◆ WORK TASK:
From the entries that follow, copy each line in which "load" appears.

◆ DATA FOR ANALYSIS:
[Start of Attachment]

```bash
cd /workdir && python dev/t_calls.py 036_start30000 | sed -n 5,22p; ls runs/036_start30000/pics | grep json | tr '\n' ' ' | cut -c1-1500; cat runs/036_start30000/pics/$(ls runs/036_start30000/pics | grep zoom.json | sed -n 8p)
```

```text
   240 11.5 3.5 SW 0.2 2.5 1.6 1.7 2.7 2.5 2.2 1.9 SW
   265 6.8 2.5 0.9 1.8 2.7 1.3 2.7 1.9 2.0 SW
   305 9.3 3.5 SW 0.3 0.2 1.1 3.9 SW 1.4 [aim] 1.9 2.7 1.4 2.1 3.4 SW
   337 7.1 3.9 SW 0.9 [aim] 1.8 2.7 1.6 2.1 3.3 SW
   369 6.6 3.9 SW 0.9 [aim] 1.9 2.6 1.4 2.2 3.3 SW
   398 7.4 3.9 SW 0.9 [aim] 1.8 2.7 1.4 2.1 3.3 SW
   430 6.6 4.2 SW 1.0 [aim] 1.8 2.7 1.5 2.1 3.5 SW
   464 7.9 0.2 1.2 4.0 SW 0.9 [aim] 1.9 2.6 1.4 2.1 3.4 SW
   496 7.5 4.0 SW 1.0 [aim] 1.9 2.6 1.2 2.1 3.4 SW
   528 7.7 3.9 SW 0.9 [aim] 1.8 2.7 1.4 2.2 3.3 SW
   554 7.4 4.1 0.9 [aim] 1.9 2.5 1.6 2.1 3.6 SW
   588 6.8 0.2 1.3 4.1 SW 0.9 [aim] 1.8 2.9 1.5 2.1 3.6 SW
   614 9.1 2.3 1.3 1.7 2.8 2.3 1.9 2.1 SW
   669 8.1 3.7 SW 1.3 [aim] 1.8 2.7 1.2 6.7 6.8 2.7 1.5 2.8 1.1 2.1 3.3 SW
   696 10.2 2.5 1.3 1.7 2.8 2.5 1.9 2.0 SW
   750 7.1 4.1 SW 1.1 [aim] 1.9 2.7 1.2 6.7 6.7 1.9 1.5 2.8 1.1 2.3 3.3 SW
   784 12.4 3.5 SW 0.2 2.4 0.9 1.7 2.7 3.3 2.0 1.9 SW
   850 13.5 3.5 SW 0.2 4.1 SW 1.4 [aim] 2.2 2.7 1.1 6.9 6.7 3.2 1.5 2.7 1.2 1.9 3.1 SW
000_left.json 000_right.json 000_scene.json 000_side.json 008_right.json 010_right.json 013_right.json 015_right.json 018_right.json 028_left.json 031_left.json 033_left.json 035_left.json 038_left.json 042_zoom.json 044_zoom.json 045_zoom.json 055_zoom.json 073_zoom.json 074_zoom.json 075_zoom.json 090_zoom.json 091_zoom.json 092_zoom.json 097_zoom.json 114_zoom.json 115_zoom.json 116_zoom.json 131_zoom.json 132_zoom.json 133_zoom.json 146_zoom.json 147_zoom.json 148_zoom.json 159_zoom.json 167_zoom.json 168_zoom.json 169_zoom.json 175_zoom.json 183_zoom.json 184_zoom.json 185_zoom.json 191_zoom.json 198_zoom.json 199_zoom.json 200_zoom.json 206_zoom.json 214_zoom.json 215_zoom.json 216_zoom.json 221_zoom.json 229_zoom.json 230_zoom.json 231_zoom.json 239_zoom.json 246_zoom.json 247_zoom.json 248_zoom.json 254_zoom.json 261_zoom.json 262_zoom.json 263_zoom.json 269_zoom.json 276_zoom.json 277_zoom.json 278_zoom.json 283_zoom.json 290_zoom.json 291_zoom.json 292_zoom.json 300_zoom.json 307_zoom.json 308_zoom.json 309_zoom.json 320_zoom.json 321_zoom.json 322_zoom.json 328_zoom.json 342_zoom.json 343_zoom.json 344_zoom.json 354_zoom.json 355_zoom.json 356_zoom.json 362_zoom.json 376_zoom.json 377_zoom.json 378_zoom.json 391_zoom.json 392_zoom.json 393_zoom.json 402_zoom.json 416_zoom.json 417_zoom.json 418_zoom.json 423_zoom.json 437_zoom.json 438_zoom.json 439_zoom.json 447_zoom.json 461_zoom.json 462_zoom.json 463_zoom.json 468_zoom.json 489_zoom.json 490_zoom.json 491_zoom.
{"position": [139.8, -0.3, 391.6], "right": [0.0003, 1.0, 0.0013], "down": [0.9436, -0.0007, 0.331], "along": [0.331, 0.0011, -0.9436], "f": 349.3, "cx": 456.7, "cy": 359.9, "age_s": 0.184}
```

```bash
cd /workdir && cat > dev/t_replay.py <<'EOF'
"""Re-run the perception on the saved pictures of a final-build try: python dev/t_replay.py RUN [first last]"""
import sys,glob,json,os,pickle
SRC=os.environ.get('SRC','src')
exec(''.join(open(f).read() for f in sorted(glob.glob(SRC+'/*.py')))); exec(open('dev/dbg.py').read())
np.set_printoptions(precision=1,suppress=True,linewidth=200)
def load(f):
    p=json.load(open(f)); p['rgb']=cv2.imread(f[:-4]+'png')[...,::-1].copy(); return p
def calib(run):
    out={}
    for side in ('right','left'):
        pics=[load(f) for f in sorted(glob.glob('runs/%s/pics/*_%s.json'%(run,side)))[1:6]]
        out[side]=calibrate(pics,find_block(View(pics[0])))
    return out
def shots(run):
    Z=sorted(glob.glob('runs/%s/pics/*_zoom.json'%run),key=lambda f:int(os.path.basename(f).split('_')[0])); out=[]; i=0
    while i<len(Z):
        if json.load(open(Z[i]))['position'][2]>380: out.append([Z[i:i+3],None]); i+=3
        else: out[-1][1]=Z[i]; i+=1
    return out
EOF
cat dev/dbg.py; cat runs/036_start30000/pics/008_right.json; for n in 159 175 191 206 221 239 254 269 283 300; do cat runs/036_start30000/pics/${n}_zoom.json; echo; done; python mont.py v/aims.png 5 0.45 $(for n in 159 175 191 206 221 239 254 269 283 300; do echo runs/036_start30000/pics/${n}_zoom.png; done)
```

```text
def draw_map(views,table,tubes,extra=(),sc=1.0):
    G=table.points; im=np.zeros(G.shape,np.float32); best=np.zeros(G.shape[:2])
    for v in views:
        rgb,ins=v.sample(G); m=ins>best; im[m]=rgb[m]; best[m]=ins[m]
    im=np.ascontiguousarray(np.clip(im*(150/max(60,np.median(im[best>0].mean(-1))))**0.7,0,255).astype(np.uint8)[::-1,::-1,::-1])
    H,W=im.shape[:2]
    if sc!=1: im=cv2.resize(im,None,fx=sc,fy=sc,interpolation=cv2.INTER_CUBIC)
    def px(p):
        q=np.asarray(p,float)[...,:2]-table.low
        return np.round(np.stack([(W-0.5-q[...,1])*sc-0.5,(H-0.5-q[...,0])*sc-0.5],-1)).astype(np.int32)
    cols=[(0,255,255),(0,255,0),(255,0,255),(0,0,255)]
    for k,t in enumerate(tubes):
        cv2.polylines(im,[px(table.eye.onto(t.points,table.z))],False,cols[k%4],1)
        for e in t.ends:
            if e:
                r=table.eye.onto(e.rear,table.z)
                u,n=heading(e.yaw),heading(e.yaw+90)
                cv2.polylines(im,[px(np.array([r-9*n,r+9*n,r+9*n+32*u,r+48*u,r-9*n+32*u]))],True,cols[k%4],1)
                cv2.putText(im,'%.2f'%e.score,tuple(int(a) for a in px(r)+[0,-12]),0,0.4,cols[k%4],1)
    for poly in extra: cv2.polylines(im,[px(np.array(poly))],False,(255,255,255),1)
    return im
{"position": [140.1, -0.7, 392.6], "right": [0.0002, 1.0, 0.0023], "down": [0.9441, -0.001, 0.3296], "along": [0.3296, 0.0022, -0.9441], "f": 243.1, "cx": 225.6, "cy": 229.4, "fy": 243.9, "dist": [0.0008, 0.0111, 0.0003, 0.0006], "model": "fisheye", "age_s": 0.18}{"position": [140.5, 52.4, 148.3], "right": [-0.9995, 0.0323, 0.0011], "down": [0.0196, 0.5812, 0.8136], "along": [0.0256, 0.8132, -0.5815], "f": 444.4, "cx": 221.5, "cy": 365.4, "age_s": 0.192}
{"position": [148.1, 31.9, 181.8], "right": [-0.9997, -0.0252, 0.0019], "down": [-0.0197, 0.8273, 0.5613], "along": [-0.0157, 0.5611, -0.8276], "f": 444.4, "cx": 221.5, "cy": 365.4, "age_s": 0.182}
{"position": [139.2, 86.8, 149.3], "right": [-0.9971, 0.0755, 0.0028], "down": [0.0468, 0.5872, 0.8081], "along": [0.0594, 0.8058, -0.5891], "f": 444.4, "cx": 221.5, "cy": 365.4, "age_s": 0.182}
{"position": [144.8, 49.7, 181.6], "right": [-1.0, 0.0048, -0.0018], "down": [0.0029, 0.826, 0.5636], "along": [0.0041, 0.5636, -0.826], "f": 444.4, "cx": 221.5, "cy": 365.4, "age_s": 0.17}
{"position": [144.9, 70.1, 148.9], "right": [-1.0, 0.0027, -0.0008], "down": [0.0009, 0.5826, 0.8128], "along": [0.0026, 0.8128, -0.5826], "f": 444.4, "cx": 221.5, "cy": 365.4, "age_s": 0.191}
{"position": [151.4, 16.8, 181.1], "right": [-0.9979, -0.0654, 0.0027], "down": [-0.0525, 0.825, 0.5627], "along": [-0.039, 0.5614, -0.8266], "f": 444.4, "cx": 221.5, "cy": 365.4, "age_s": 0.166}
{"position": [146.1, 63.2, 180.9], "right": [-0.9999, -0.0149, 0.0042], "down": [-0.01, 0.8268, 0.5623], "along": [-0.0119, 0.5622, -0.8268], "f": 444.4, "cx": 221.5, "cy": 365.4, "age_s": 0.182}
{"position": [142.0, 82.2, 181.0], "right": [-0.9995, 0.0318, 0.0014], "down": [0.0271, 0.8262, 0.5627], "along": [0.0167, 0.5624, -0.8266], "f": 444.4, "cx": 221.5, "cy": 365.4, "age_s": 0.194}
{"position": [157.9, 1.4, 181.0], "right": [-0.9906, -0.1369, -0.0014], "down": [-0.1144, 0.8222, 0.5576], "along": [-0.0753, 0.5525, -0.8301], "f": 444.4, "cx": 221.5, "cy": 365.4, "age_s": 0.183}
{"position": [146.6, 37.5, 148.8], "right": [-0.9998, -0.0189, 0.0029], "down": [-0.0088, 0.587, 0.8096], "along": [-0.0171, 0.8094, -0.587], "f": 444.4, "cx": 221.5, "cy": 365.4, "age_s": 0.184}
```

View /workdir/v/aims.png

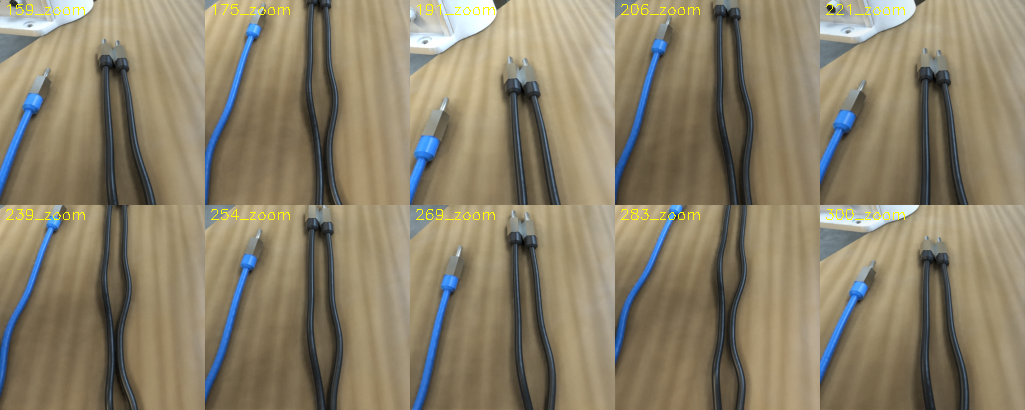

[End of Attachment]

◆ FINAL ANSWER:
def load(f):
    p=json.load(open(f)); p['rgb']=cv2.imread(f[:-4]+'png')[...,::-1].copy(); return p
        pics=[load(f) for f in sorted(glob.glob('runs/%s/pics/*_%s.json'%(run,side)))[1:6]]
        if json.load(open(Z[i]))['position'][2]>380: out.append([Z[i:i+3],None]); i+=3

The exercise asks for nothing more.